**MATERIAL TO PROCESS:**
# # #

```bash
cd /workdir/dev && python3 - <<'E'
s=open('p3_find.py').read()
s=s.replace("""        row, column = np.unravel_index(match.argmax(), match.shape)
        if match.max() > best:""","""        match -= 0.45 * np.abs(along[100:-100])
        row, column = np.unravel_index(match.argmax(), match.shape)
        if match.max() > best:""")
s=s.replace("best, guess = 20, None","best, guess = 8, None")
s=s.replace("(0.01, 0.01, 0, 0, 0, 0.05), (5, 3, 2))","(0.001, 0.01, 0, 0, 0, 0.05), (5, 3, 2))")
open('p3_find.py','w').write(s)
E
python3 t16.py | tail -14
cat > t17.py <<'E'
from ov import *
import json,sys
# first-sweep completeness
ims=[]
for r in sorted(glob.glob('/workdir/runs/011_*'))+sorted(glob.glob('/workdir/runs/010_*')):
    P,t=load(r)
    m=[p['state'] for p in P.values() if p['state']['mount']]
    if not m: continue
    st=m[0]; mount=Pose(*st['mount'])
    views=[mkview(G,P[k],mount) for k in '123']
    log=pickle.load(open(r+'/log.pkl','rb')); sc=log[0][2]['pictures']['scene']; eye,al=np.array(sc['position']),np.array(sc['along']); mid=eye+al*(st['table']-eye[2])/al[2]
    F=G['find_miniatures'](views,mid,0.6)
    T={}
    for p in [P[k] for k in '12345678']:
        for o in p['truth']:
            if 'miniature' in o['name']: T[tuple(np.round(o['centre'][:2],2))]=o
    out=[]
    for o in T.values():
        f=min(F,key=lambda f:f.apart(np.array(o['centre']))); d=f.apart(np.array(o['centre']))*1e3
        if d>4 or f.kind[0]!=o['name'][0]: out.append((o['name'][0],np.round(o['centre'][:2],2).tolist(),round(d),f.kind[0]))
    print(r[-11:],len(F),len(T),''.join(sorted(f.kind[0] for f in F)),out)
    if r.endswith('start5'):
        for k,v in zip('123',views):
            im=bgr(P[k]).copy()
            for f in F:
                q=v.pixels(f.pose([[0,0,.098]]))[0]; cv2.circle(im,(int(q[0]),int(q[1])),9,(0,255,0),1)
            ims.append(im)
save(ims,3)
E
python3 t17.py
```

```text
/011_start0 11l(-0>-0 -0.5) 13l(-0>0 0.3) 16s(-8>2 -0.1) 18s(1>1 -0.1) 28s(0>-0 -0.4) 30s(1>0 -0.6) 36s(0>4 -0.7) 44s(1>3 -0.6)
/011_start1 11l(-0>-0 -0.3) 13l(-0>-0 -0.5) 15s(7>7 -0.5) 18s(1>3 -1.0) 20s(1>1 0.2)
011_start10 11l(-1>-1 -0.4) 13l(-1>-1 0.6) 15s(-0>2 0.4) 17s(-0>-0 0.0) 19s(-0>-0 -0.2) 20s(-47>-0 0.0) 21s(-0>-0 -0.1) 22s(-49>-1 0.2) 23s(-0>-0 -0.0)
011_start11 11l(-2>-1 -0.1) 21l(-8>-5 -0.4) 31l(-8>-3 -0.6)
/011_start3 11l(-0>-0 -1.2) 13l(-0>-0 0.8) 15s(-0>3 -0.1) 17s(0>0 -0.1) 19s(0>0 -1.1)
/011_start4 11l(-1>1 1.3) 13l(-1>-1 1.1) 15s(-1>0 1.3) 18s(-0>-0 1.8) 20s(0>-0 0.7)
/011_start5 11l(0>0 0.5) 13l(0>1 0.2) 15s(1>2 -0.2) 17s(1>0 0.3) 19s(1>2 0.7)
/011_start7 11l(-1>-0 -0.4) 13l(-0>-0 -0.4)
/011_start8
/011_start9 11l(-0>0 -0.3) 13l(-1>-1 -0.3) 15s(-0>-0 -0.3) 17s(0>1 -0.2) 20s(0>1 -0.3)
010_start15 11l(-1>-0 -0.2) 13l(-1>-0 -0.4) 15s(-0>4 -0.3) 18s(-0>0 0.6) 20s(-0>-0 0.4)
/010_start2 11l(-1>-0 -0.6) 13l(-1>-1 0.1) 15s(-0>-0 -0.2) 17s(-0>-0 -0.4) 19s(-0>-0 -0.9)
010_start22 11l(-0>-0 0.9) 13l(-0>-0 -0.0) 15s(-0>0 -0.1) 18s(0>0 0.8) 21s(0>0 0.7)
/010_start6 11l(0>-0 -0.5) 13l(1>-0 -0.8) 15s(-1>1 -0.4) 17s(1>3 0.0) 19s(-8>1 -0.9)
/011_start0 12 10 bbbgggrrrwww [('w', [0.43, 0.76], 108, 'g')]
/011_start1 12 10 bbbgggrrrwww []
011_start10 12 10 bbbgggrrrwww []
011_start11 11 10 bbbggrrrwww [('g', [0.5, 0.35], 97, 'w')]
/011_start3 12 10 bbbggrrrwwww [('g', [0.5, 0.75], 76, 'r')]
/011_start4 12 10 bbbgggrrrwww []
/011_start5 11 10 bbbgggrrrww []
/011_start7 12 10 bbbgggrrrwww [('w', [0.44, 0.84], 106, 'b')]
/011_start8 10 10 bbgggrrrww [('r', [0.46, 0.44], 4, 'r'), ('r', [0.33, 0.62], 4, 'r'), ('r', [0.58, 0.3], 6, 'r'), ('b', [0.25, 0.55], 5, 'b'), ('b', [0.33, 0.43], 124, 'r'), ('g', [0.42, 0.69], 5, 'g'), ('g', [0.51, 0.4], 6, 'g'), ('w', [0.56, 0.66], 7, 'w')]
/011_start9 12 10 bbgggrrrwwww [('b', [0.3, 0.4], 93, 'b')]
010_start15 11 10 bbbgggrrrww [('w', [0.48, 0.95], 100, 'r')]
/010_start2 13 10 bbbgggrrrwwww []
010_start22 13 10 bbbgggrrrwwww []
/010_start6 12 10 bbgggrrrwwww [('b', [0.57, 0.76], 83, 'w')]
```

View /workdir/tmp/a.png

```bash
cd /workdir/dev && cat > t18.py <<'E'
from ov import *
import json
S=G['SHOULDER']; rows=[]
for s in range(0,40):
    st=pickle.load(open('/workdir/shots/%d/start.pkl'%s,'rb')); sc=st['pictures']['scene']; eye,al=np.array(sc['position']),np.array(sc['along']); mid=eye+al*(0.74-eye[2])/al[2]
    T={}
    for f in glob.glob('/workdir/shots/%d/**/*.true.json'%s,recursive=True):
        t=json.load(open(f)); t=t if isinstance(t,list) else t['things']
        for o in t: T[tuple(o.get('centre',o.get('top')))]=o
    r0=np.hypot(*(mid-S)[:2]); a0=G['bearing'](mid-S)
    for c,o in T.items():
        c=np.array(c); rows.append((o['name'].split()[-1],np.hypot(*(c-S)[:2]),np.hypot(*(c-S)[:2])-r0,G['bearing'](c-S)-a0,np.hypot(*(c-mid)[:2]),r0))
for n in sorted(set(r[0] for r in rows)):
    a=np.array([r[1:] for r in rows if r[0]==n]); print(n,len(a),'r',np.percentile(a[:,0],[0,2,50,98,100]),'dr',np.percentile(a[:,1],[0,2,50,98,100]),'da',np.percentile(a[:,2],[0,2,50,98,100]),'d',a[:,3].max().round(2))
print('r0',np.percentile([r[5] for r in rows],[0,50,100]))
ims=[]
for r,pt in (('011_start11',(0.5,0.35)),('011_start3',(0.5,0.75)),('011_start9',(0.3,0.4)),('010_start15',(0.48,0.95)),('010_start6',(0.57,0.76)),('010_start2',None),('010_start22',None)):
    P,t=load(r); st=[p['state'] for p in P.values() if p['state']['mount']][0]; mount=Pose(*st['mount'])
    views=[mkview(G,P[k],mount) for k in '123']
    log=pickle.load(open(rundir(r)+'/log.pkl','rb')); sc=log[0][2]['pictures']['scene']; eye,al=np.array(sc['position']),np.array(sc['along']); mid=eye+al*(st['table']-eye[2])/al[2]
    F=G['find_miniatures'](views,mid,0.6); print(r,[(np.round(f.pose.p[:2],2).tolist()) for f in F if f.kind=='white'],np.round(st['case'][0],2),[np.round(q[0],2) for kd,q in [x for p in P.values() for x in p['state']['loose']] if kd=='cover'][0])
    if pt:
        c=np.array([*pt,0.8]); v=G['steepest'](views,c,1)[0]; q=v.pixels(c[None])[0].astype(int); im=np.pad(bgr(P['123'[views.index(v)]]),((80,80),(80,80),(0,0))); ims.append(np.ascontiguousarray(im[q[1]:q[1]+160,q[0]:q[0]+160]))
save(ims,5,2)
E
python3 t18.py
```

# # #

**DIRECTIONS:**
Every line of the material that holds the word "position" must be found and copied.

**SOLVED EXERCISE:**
    log=pickle.load(open(r+'/log.pkl','rb')); sc=log[0][2]['pictures']['scene']; eye,al=np.array(sc['position']),np.array(sc['along']); mid=eye+al*(st['table']-eye[2])/al[2]
    st=pickle.load(open('/workdir/shots/%d/start.pkl'%s,'rb')); sc=st['pictures']['scene']; eye,al=np.array(sc['position']),np.array(sc['along']); mid=eye+al*(0.74-eye[2])/al[2]
    log=pickle.load(open(rundir(r)+'/log.pkl','rb')); sc=log[0][2]['pictures']['scene']; eye,al=np.array(sc['position']),np.array(sc['along']); mid=eye+al*(st['table']-eye[2])/al[2]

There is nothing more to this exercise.